The wannabe grad student who provides day care for two kids known as “The Two Cleas” sees the postmodernist irony that the people she encounters bring to their performances of life. But how will her postmodernist observations affect her own post-feminist performance of life? Will she decide that living is better than performing, or is performance and being amused by the performance of others ingrained in modern intellectual life?

The narrator of “A Room to Live In” carves two small children from balsa wood and they come to life, making her a God to the kids but not a great wife to her husband. I think the story is an allegory for parenthood. Whatever it is meant to be, the story is funny and sweet.

The characters in “Alternate” try to apply Obama’s promise of hope for the future to their own lives, only to discover that they cannot escape from the present. The narrator’s only plan is to decorate a blank wall in a way that will persuade her lover to come back. The story blends the difficulty of political and personal change in a way that is both funny and insightful.

“Goddess Night” pokes fun at women who take themselves and their worldviews much too seriously.

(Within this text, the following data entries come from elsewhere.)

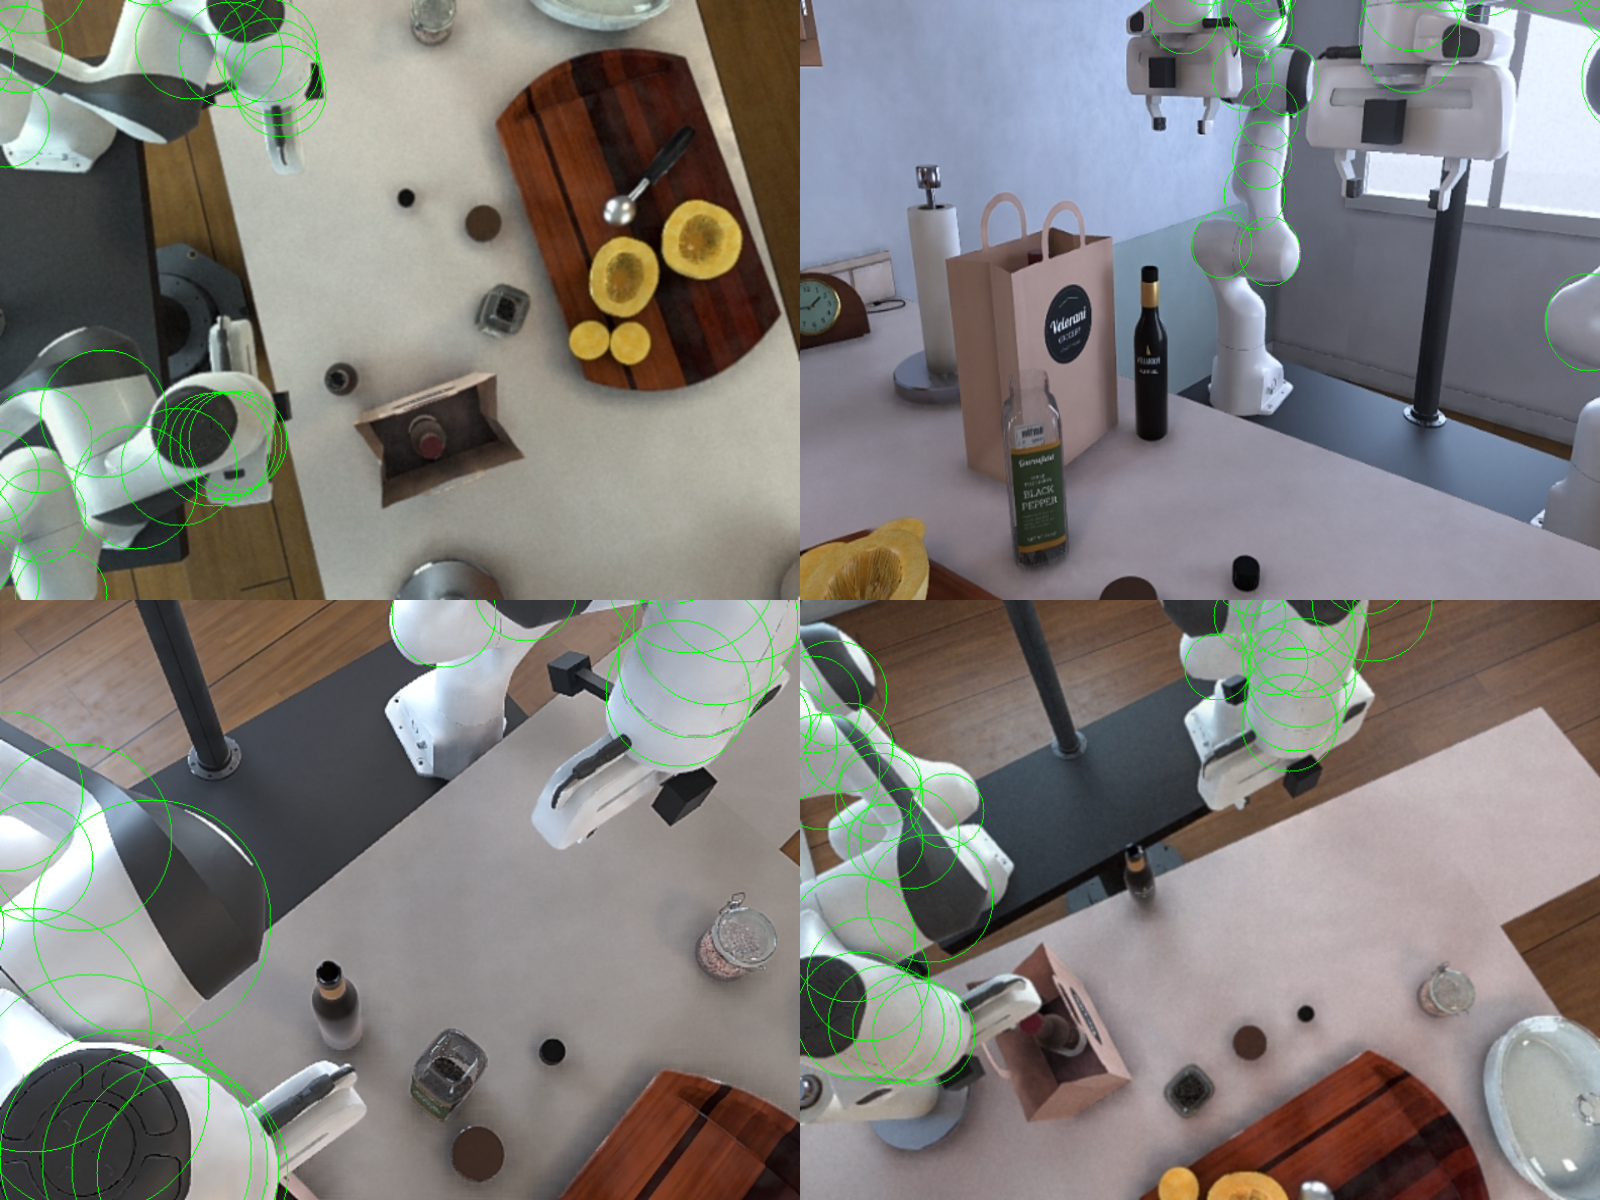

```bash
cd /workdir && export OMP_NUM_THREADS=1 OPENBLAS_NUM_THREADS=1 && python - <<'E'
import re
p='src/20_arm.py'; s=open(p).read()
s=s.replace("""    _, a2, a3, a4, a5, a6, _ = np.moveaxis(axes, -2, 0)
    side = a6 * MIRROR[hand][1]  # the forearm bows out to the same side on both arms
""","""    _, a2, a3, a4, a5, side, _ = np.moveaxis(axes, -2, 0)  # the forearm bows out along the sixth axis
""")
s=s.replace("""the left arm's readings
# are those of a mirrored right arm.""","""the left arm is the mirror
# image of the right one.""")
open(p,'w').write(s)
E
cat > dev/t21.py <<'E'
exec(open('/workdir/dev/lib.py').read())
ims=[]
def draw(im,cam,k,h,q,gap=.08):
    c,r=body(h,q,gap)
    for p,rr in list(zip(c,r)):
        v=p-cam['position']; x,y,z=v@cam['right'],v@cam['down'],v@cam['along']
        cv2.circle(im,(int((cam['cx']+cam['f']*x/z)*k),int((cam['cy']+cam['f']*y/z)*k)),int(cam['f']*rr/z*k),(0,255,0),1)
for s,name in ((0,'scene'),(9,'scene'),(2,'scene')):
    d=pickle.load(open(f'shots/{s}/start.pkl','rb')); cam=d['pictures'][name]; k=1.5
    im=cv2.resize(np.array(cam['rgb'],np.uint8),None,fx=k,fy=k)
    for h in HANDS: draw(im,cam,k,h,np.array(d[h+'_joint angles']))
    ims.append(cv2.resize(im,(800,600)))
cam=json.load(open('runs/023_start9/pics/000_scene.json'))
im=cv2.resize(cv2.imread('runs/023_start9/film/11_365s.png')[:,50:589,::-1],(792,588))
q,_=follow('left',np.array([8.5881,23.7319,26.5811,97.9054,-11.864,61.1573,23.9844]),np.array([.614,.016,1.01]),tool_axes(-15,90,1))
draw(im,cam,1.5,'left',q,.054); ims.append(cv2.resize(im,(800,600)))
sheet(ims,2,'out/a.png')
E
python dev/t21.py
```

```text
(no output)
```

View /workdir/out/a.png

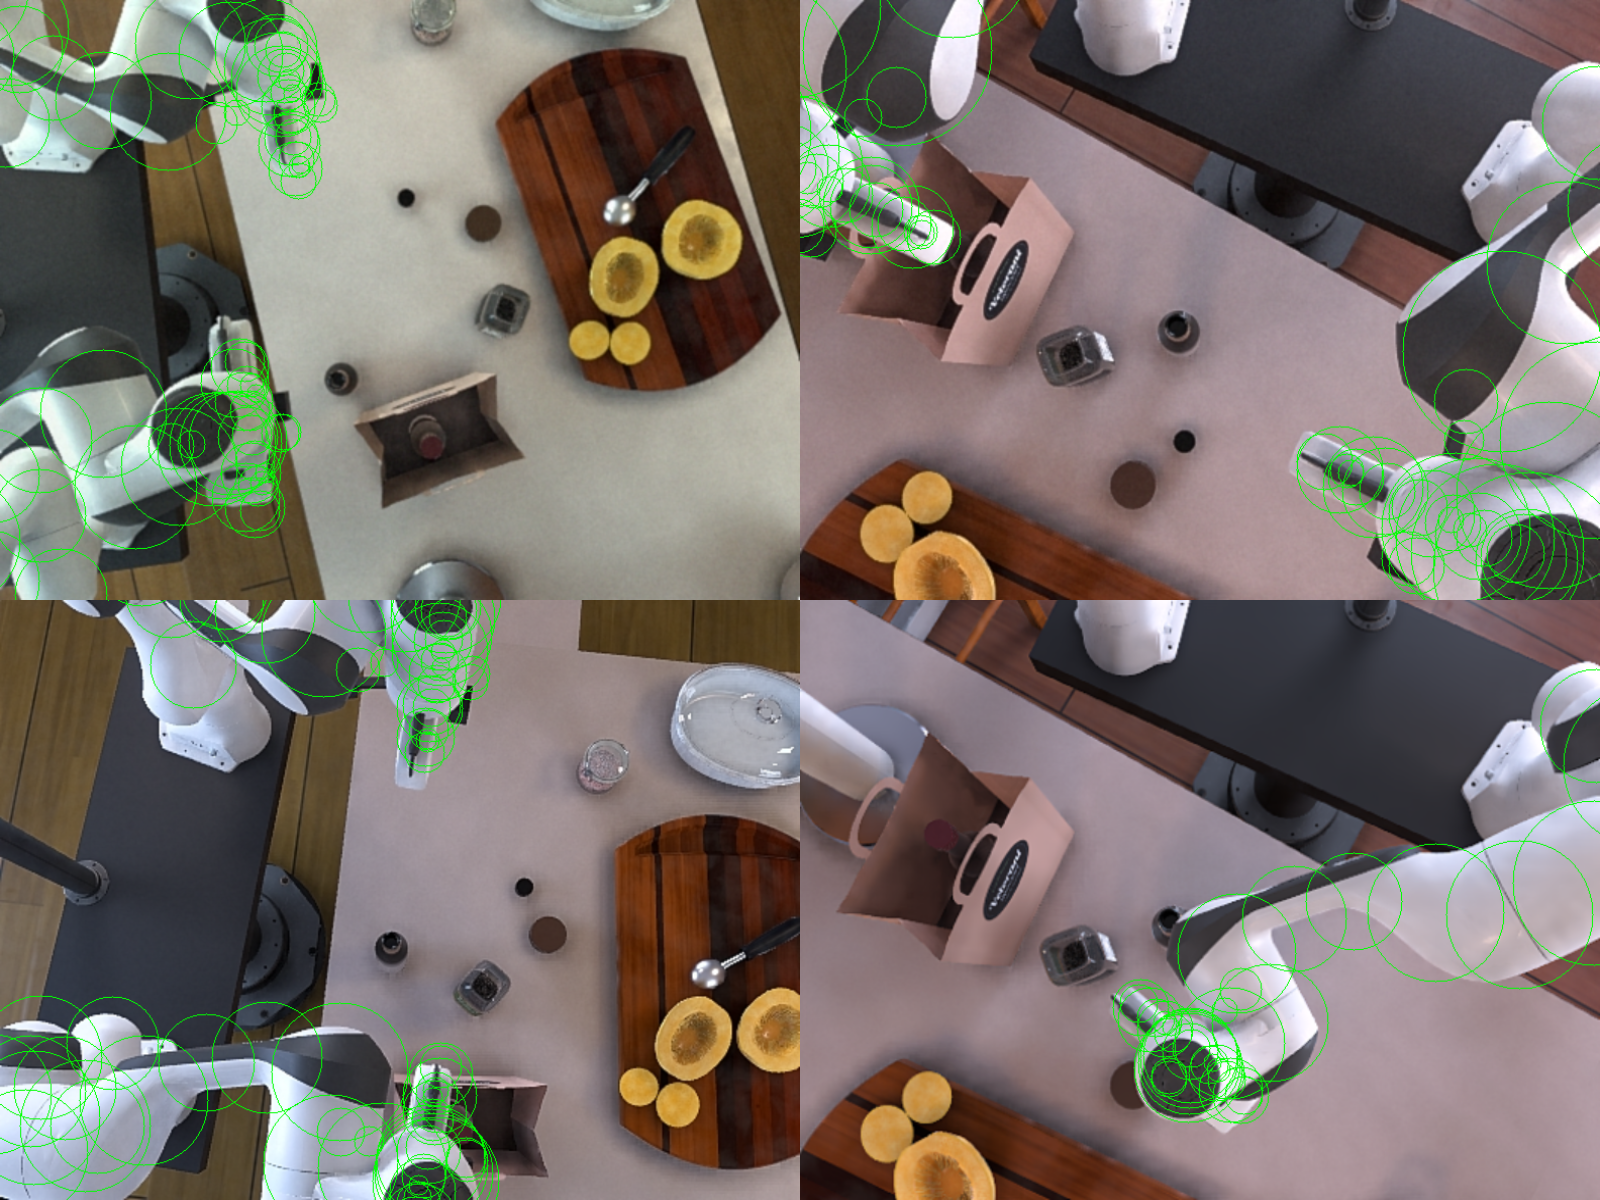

It’s one of a couple of stories that explore sexual alternatives from the amusing perspective of a woman who considers herself clueless about what those alternatives might be. I like the advice the protagonist receives: “Just follow your desires, and you’ll live into the answers.” And I like the protagonist’s realization that women are both goddesses and mortals, “always already dying, always yet to be fully born.”

Only a couple of stories are not primarily the stuff of comedy. “Doris and Katie” is a touching story about friendship, relationships, aging, reactions to traumatic news, and the inevitability of everything coming to an end.

The most poignant story (and my favorite in the collection), “Little Sister,” is narrated by a young girl who isn’t so young by the story’s end. She copes with a dysfunctional broken family by creating a not-quite-imaginary little sister who lives under her bed, unless she’s been buried in the ground or beneath the floorboards. The story is about the ways people find to protect themselves from harm, or at least to protect an untouched image of themselves that will survive the harsh reality of life.

There isn’t a bad story in the collection, and I suspect that most readers will find one or two to be memorable. I’ve never encountered Amy Bonnaffons’ work before, but I hope to encounter her again and again.